The digital revolution is raging, but will it pay?
The internet has led to seismic changes in distribution and content, but it hasn’t supported real corporate growth, Jon Miller, News Corp.’s chief digital officer, said at TheGrill on Tuesday morning.
“In the internet business, the amount of sustained companies are not that many, and this scares me. In the era of broadband and mobile, there are huge winners but very few overall sustaining companies,” Miller said.
Yet Miller said News Corp. was committed to forging digital revenue streams and working with Silicon Valley players to form mutually beneficial partnerships — be they through recent rental pacts with Apple TV or an October relaunch of the company’s faltering social network site MySpace.
“We’re in a posture of engagement. These terms of trade are going to get worked out, we want to engage and figure stuff out,” Miller said in reference to the company’s controversial decision to get on board with Apple TV. (Photograph by Jonathan Alcorn)
Key to this detente is getting tech companies to recognize the value of premium content — something Miller believes companies such as Apple see as essential to selling mobile devices.
“There are different cultures, media and technology — the real difference is that the media industry works on a basis of ‘I’m OK, you’re OK … we have ‘Avatar,’ you have ‘Alice in Wonderland,’" Miller said. “With tech companies, they think, ‘I’m OK, you’re dead. ‘ They think in terms of platform wars.”
Miller thinks it's important that these media-company confrontations yield multiple victors.
“Multiple platforms serve to keep value of content up,” Miller said. “Really good platforms need premium content. With cloud lockers and so on, we can create a secure environment and have the ability to get to new customers around the world. That could mean hundreds of millions, if not billions of new customers.”
Yet these emerging platforms have led to a power shift. With Netflix’s streaming service and video-on-demand services, consumers can pick and choose what they want to watch and even how much they’re willing to pay for it. That’s been enormously disruptive to media companies’ bottom lines, he said.
“The internet tends toward unbundling, and that has been a healthy model [for media companies]. This is what’s going to play out this year and next year, but the cement's not dry yet. This hasn't been figured out yet, and it’s going to get figured out.".

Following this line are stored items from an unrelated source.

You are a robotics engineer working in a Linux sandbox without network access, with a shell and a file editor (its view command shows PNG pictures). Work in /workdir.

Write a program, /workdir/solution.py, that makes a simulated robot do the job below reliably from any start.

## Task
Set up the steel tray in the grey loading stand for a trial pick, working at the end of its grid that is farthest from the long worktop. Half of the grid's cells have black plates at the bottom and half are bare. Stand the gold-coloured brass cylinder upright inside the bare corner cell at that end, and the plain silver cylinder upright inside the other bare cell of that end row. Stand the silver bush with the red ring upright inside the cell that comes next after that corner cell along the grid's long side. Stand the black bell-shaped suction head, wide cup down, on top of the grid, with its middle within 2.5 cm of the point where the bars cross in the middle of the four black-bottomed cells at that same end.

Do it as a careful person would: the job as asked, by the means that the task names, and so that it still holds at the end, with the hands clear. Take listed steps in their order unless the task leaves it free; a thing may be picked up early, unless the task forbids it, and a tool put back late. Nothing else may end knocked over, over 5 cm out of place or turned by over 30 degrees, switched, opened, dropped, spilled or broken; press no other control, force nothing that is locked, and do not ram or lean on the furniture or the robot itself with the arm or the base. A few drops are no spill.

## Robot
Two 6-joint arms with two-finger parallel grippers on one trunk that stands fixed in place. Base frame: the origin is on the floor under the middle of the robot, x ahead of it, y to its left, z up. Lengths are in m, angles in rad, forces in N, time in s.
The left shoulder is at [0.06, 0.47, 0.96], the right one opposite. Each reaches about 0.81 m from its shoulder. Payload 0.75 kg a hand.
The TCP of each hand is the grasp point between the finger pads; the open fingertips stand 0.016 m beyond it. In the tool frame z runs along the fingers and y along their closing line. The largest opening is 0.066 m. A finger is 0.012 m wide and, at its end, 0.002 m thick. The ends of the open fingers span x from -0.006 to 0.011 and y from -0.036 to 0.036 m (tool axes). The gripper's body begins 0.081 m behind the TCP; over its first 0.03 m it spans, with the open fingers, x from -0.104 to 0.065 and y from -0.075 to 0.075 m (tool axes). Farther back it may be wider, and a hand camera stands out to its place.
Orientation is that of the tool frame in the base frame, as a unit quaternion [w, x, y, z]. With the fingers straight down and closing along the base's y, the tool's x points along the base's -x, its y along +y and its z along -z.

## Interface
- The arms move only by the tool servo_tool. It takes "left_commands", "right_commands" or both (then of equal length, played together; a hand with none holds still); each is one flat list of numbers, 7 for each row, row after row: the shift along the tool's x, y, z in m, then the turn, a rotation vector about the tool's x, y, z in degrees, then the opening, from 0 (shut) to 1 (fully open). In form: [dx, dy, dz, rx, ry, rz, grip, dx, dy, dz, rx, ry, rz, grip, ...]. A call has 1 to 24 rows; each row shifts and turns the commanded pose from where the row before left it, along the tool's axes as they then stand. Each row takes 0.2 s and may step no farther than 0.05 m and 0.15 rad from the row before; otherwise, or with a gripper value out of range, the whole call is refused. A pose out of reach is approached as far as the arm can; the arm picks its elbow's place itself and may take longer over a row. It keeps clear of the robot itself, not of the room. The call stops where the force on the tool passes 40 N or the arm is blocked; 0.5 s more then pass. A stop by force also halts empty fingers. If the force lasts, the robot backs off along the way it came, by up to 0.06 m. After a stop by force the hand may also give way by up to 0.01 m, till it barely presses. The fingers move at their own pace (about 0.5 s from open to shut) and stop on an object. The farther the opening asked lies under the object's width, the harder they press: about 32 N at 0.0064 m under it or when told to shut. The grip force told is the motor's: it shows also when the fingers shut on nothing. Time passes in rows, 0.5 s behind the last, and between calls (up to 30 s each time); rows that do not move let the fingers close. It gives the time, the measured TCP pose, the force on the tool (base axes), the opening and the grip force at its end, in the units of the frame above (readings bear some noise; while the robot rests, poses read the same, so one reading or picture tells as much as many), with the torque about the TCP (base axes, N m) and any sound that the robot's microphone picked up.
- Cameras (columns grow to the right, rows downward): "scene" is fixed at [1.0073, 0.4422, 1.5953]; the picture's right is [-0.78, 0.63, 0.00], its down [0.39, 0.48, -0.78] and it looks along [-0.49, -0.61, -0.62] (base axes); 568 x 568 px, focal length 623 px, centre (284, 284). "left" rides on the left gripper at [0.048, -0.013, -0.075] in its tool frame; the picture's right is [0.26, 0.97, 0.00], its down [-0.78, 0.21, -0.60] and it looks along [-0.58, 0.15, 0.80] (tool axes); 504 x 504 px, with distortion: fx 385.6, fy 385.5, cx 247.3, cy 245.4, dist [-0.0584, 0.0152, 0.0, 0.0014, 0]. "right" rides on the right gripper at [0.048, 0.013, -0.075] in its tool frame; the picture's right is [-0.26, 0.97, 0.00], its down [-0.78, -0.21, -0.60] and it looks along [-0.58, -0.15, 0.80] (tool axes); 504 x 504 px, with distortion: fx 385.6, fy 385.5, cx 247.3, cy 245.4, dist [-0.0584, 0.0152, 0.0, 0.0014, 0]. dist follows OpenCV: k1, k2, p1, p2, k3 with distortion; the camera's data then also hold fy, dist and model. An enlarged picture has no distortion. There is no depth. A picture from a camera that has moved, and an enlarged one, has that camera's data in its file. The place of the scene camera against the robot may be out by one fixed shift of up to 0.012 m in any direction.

One thing that News Corp. is committed to figuring out is the atrophying social networking site MySpace. Miller was bullish that the October relaunch would allow MySpace to recapture some of the heat its lots to Facebook.
“This is a full-on relaunch, and it’s a full swing of the bat, and that’s what you have to do,” Miller said. “It’s exciting, and its very different. It’s going to jar some people, and its much more back to its roots. It’s rock 'n’ roll. It’s not fascist, it’s libertarian.”
Miller believes that MySpace’s chief competitor, Facebook, also represents exciting opportunities for News Corp. content, even though the company has not fully embraced the possibilities.
“Facbeook hasn’t loved Madison Avenue. i think over time they will as part of their company’s maturation,” Miller said. “They’re saying we’re not a curator … but that’s a big deal, because with such a multitude of content, all that curation matters.”
Miller also extended the olive branch to another disrupter — subscription rental giant Netflix. He lauded the company by saying it had figured out how to make the new digital age pay, though he indicated that he hoped that Netflix would embrace some alternate revenue streams such as advertising.
He also predicted the rest of Hollywood would eventually embrace Netflix and it streaming service.
“People have a way of warming to people with checkbooks,” Miller said.